By Megan Poinski
While proposals to increase employee contribution rates and retirement requirements to the State Retirement and Pension System are a good start, analysts, top staff, and members of the system’s board told the Senate budget committee Tuesday that what is truly needed is a quicker return to full contributions to the system.
The state retirement system has taken a severe financial beating from the economic downturn and what State Treasurer Nancy Kopp called the “unorthodox” method of funding the system. In fiscal year 2010, the state had only funded 64% of the total liabilities of the retirement system – nearly 20% less than the state’s funding level just four years earlier.
Most of the drop in funding came from the stock market collapse during the recession, said retirement system executive director Dean Kenderdine. However, the state adopted the “corridor method” of funding, which allows the state to not contribute the entire amount it should to the retirement system.
Kenderdine said that this funding method does not have much of an impact on how much the retirement system gets in a single year, but the retirement system can’t invest money that it doesn’t get. Without being able to invest money, Kopp said, the cost to the system is dear.
“The point is the corridor system will cost us billions,” she said.
Maryland is the only state that utilizes a system like this for its pension funding, Kopp said. Despite the state’s AAA bond rating, Kopp said that bond analysts always point out that the pension funding method is something that makes them uneasy. She said that actuaries who work for the retirement system also clearly point out that the underfunding of the pension system is “not appropriate” in every statement they sign.
The board of the retirement system has consistently taken positions against the corridor system of funding, and has favored phasing out the system over 10 years. Phasing out the system would mean the system would get to normal funding levels at least 10 years sooner.
“It’s a pay me now or pay me much more later proposition,” Kenderdine said.
While retirement system officials did not comment on proposals to change payment and benefit structures on Tuesday, they disagreed with the governor’s proposal in the Budget Reconciliation and Financing Act that would take $120 million from what is contributed to the retirement trust fund in fiscal year 2012. The governor’s bill, which provides many financial adjustments to balance the budget, moves that money to the general fund.
“One year’s worth is not a lot of money. If it were to continue, it will be a great deal of money,” Kopp said. “It will take the form of a benefit cut and compensation cut to employees.”

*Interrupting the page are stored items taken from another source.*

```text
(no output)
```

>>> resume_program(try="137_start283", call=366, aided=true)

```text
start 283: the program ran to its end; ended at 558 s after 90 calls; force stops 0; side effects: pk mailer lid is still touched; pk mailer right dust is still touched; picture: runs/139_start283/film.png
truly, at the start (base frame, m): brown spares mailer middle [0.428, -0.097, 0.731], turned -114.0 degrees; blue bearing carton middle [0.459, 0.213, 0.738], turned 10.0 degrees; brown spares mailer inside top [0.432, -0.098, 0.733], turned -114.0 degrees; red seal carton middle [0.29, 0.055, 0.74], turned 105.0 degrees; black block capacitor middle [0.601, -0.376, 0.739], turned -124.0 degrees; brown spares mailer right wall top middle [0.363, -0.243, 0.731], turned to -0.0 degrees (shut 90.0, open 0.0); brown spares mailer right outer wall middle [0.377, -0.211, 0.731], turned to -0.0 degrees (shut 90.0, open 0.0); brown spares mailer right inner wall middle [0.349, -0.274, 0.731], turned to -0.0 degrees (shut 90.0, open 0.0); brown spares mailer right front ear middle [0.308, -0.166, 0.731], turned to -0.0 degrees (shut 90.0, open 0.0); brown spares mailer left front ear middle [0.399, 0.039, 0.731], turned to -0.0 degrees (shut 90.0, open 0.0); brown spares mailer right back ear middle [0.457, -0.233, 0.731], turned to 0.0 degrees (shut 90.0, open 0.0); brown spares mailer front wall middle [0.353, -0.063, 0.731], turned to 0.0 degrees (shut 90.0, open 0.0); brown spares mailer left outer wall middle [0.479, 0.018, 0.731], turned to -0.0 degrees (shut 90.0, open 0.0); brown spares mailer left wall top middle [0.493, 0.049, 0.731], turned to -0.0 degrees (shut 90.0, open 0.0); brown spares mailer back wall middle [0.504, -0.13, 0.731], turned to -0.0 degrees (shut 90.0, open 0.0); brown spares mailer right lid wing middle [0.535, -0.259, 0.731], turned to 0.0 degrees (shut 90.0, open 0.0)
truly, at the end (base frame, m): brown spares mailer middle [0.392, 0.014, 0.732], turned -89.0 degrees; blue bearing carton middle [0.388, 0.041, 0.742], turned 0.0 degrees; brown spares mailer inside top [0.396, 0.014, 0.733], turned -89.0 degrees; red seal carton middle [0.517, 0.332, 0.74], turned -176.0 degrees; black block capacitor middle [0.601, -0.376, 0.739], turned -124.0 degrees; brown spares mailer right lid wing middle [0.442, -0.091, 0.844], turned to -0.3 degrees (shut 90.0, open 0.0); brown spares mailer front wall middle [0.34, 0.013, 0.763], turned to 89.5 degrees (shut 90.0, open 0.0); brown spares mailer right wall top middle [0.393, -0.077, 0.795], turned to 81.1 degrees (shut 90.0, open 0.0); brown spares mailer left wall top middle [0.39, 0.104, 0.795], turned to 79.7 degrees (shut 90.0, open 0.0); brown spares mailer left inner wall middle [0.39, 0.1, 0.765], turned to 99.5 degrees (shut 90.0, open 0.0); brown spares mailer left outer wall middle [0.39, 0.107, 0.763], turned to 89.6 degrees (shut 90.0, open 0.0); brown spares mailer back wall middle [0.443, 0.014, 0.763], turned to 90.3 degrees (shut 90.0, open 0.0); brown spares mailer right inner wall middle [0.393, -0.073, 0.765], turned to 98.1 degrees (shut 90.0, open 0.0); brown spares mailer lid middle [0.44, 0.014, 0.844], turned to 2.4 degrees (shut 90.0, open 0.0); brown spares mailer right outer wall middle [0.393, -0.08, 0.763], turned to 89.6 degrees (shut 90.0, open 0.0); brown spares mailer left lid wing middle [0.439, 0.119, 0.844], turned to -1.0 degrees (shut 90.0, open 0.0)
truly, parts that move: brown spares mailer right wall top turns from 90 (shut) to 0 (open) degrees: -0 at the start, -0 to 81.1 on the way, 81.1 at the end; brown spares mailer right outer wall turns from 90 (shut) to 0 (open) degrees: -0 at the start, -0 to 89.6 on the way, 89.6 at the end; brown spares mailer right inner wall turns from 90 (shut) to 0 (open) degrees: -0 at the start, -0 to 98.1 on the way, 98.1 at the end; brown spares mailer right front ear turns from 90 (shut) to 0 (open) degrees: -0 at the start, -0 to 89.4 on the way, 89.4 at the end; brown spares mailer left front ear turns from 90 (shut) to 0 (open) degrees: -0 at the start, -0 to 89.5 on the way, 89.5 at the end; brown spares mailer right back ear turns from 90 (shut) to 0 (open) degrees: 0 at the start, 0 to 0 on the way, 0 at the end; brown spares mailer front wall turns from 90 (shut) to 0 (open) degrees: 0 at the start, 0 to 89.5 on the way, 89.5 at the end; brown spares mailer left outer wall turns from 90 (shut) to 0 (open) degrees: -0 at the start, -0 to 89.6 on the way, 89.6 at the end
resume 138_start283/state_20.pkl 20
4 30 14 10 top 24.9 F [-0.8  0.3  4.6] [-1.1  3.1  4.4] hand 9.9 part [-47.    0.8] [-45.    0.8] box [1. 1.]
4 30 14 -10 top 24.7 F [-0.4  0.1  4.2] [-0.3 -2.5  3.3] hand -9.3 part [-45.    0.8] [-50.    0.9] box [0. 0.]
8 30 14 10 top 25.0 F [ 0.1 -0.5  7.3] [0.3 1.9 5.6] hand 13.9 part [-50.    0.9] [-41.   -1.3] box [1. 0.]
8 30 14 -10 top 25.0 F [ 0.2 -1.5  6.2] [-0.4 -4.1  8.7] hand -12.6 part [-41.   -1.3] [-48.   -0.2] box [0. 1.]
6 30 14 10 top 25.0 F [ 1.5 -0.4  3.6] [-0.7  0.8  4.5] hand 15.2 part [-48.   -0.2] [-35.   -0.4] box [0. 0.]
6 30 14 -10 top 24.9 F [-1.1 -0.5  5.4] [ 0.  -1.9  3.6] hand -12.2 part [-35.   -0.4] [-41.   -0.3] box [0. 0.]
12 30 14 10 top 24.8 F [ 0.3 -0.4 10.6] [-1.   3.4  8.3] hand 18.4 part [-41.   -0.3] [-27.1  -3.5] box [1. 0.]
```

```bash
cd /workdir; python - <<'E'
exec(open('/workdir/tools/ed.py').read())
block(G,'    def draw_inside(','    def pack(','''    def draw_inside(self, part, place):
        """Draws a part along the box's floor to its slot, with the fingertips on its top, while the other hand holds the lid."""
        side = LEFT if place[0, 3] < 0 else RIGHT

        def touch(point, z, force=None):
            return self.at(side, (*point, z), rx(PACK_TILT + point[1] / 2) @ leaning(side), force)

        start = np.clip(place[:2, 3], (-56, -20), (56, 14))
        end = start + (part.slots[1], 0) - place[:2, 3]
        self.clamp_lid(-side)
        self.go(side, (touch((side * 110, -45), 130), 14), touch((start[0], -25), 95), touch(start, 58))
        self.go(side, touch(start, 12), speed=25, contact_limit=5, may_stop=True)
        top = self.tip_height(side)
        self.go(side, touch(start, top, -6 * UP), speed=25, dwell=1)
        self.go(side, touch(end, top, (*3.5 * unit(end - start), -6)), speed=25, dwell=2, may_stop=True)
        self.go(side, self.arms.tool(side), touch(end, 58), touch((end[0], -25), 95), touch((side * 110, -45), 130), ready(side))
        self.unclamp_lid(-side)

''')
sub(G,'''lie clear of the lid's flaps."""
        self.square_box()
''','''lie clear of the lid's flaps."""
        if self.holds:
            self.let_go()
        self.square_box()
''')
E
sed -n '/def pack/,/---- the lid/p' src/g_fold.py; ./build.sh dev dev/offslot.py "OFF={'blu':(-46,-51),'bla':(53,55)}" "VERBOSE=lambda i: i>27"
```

Even though the plunge in the markets hurt the retirement system, interim Chief Investment Officer Melissa Moye reported that in the last year, the system has been regaining ground. The system – which lost a fifth of its value in fiscal year 2009 – had a return on investment of 14% in the last fiscal year. The unaudited total value of the system’s investments now is just under $37 billion. To fully fund its future liabilities, the investments would need to be $54 billion, she said, leaving a $17 billion shortfall.
Outside pensions experts from the Mercatus Center at George Mason University have said Maryland’s future pension liabilities are much higher than that due to overoptimistic assumptions about future investment returns.
Part of the reason for Maryland’s success in the markets this year is its diversified portfolio, Moye said. Just over half of the holdings are in equities, while the portfolio also includes fixed income and currency holdings.
The corridor funding method is a guaranty to continue underfunding the pension system. We need to fund at the actuarial recommended contribution 9ARC) level. In an emergency, when they cannot fully fund to the full ARC, we should carry the difference a debt. The estimated return on our investments is currently 7.75%, and unreasonably optomistic. A target of 6-6.5% is more reasonable. Moving to index funds and away from high expense manged funds is also the smart choice. The acting chief Investment officer mentioned the 14% return in 2010. If they had invested 50% in an S&P 500 index fund, 35% in a small cap index fund, and 15% in an international index fund their return would have been 18.9% during that time. The $140 M cost of managed funds is outrageous—top dollar for sub par performance!
Why am I not surprised. We need sunshine in Annapolis government. No more moving money around to cover up incompetent governing by the Democratic majority. When will the sheeple of Maryland wake up? Before its too late I hope.
MD should index its portfolio, saving $140 million each eyar in mony manager costs.